Предложения, от которых нельзя отказаться… но можно отвертеться
Меня разбудил откровенно мерзссский звонок телефона.
Противный и дребезжащий, он выдернул меня из забытья, как морковку из грядки. Я выругалась — и открыла глаза.
Я полностью одета. Лежу на своей кровати. Ага. Последнее, что я помню — это Валька, который тащит меня в спальню. Ну, тогда за честь можно не опасаться. Самое страшное, на что мог покуситься мой приятель… я перевела взгляд вниз — ага!
С меня нагло сняли туфли. А колготки оставили. И те перекрутились, как штопор.
Телефон продолжал надрываться.
Я сползла с кровати, прошлепала в коридор и от души (а душа у меня была — как с похмелья) рявкнула:
— Да!?
— Не Добрый вечер, а Леоверенская, — наехала я. И уже потом опознала в трубке голос Рокина. Но извиняться не стала. Могут у девушки быть критические дни? В смысле те, когда температура кипения души достигает критической точки.
Рокин на секунду замолчал, а потом осторожно произнес:
— Юля, вы пойдете на лекцию?
Тьфу! А вот слона-то я и не заметила! То есть зарыла и забыла. Но не то животное ИПФ, чтобы спокойно лежать, где положено.
— пойду, — прошипела я. — Сколько времени?
— полчаса до начала лекции, — ехидно поведал мне Рокин.
— Тогда — не пойду. Все равно не успеваю.
Остановить ИПФовца такой мелочью не представлялось возможным.
— Я сейчас за вами заеду.
— Это когда?
— минут через десять будьте готовы.
И этот гад повесил трубку.
Я было метнулась по квартире, но потом махнула рукой и успокоилась. За десять минут душ все равно не принять. Значит, и переодеваться смысла нет. Умыться?
Я взглянула в зеркало.
Хорошо, что я не крашусь. Почти. Так, глаза карандашом подведу — и все. Отражающееся в зеркале встрепанное чудовище со здоровущими синяками под глазами, впалыми щеками и кривой ухмылкой в пол-морды (помада была лишней, не забыть потом наволочку на подушке поменять) могло довести до невроза кого угодно. Ну и что!? Все святоши любят повторять, что главное в женщине — не внешняя красота, а внутреннее содержание.

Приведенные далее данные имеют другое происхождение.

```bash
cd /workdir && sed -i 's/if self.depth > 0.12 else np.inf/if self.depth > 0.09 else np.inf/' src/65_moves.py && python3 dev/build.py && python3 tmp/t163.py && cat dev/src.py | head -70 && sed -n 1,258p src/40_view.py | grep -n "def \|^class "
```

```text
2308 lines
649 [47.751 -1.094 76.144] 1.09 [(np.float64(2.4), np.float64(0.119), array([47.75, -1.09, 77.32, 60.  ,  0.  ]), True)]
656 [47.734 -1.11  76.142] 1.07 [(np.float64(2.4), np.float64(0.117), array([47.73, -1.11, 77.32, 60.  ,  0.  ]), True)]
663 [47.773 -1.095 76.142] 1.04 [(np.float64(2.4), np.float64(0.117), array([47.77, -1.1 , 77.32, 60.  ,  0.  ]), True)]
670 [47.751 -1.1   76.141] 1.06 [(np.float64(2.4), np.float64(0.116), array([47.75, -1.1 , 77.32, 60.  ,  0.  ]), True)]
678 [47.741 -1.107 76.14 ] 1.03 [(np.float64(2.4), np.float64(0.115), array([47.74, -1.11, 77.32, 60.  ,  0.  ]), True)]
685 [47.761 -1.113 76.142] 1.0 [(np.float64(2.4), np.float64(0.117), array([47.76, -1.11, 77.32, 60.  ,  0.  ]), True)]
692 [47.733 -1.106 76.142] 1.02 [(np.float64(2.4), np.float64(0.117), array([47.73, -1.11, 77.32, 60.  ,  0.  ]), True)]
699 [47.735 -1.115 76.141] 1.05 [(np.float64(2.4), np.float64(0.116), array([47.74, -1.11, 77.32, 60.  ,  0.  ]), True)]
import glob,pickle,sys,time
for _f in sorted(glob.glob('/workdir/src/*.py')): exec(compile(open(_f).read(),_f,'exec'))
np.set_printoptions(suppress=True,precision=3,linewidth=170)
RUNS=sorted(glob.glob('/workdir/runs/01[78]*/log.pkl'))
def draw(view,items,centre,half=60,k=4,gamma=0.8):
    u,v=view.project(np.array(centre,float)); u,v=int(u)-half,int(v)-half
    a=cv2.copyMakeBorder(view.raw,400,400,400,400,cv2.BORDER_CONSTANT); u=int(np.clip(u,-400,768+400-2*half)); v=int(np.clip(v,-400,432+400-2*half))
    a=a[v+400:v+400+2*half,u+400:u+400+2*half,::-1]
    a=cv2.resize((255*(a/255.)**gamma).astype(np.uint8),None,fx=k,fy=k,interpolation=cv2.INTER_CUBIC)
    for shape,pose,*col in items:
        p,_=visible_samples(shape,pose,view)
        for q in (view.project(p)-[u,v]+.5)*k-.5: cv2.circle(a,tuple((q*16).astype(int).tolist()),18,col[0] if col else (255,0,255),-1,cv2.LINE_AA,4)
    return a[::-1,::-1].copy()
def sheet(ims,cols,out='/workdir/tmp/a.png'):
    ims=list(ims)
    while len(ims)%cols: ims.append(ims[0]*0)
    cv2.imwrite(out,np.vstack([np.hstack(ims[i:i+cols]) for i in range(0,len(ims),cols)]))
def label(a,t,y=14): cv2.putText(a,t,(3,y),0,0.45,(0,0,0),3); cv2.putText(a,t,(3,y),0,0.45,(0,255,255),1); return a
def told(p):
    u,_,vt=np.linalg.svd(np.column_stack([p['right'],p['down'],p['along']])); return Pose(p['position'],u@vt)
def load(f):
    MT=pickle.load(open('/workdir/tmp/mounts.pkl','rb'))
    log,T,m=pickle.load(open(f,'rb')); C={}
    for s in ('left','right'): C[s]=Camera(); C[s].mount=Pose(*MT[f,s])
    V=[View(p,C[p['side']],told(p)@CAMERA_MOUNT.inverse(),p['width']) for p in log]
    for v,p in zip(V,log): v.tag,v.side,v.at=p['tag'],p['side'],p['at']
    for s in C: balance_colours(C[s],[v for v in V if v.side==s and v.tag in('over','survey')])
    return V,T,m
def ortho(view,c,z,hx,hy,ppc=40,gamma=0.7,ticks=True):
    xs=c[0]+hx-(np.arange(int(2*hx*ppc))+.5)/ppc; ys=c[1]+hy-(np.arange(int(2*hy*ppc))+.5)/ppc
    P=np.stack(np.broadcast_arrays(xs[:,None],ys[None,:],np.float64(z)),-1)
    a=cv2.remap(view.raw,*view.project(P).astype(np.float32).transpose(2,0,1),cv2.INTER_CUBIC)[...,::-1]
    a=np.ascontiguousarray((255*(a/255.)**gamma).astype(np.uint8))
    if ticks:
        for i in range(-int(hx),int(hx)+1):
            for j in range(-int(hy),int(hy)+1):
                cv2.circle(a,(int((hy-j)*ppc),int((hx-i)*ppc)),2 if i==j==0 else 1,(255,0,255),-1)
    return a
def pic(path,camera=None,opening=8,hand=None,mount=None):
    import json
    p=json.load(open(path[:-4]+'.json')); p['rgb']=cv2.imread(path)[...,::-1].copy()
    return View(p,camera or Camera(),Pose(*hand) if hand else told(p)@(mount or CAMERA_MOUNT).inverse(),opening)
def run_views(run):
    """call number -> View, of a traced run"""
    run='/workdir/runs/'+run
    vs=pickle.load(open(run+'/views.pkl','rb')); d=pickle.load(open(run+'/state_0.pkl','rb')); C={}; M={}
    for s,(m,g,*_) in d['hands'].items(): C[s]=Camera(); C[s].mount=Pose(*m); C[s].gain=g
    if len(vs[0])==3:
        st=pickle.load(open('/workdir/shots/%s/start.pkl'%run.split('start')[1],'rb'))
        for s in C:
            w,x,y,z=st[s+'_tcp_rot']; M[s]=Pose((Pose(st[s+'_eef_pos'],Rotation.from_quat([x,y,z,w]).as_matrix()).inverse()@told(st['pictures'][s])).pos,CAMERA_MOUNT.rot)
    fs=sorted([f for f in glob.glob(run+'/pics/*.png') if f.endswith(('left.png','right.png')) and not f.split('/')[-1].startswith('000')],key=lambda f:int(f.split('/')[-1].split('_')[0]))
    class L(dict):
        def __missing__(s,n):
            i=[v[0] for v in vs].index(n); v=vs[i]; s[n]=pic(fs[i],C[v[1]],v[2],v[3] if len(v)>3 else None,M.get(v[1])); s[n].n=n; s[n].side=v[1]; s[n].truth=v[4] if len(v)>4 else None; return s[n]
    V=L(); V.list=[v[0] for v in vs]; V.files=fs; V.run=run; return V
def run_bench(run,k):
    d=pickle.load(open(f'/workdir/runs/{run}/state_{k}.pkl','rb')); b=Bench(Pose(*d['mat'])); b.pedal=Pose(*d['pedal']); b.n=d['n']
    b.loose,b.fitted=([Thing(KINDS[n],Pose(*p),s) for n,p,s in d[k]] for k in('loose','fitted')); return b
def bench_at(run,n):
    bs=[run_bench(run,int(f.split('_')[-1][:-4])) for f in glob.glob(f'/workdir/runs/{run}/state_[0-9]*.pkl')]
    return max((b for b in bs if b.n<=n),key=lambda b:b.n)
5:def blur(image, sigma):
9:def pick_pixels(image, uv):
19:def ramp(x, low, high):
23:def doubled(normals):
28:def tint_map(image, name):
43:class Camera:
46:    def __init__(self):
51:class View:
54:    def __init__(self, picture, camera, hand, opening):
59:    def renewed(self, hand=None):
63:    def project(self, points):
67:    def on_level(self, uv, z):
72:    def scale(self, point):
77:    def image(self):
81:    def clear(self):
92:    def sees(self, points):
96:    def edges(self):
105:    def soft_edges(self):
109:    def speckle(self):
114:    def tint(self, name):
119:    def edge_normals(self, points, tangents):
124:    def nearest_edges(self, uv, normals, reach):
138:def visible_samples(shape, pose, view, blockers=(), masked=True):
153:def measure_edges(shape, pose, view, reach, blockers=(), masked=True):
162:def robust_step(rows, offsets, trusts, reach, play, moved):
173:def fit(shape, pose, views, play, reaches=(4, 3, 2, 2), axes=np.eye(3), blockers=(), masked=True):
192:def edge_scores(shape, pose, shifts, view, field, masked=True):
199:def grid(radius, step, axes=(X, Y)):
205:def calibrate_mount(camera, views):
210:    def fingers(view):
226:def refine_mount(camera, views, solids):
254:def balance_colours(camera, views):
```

Прекрасно! Пусть подтвердят свои слова делом!
Я только успела поменять колготки, стереть помаду и выпить чашку чая, как в дверь затрезвонили. Пришлось открывать.
Рокин стоял на пороге, элегантный, как вислоухий шотландский кот. Серый костюм в полосочку и безудержно дорогой галстук делали его похожим на какого-нибудь сэра и пэра.
На этом фоне я просто не смотрелась. Ну да. Волосы едва приглажены, о прическе тут и речи не шло — лишь бы дыбом не стояли, лицо усталое, костюм словно стадо коров жевало, а на одной из туфелек обнаружилась здоровущая царапина. Замазывать ее времени не было. И желания — тоже. Зато было желание дожевать этот кусок колбасы, вернуться — и отрезать себе следующий.
Рокин внимательно оглядел меня — и покачал головой.
— Юля… вы неправы…
— идите вы… налево, — окрысилась я. — Я и трех часов сегодня не спала, поэтому либо я еду так, либо вы идете со своей лекцией…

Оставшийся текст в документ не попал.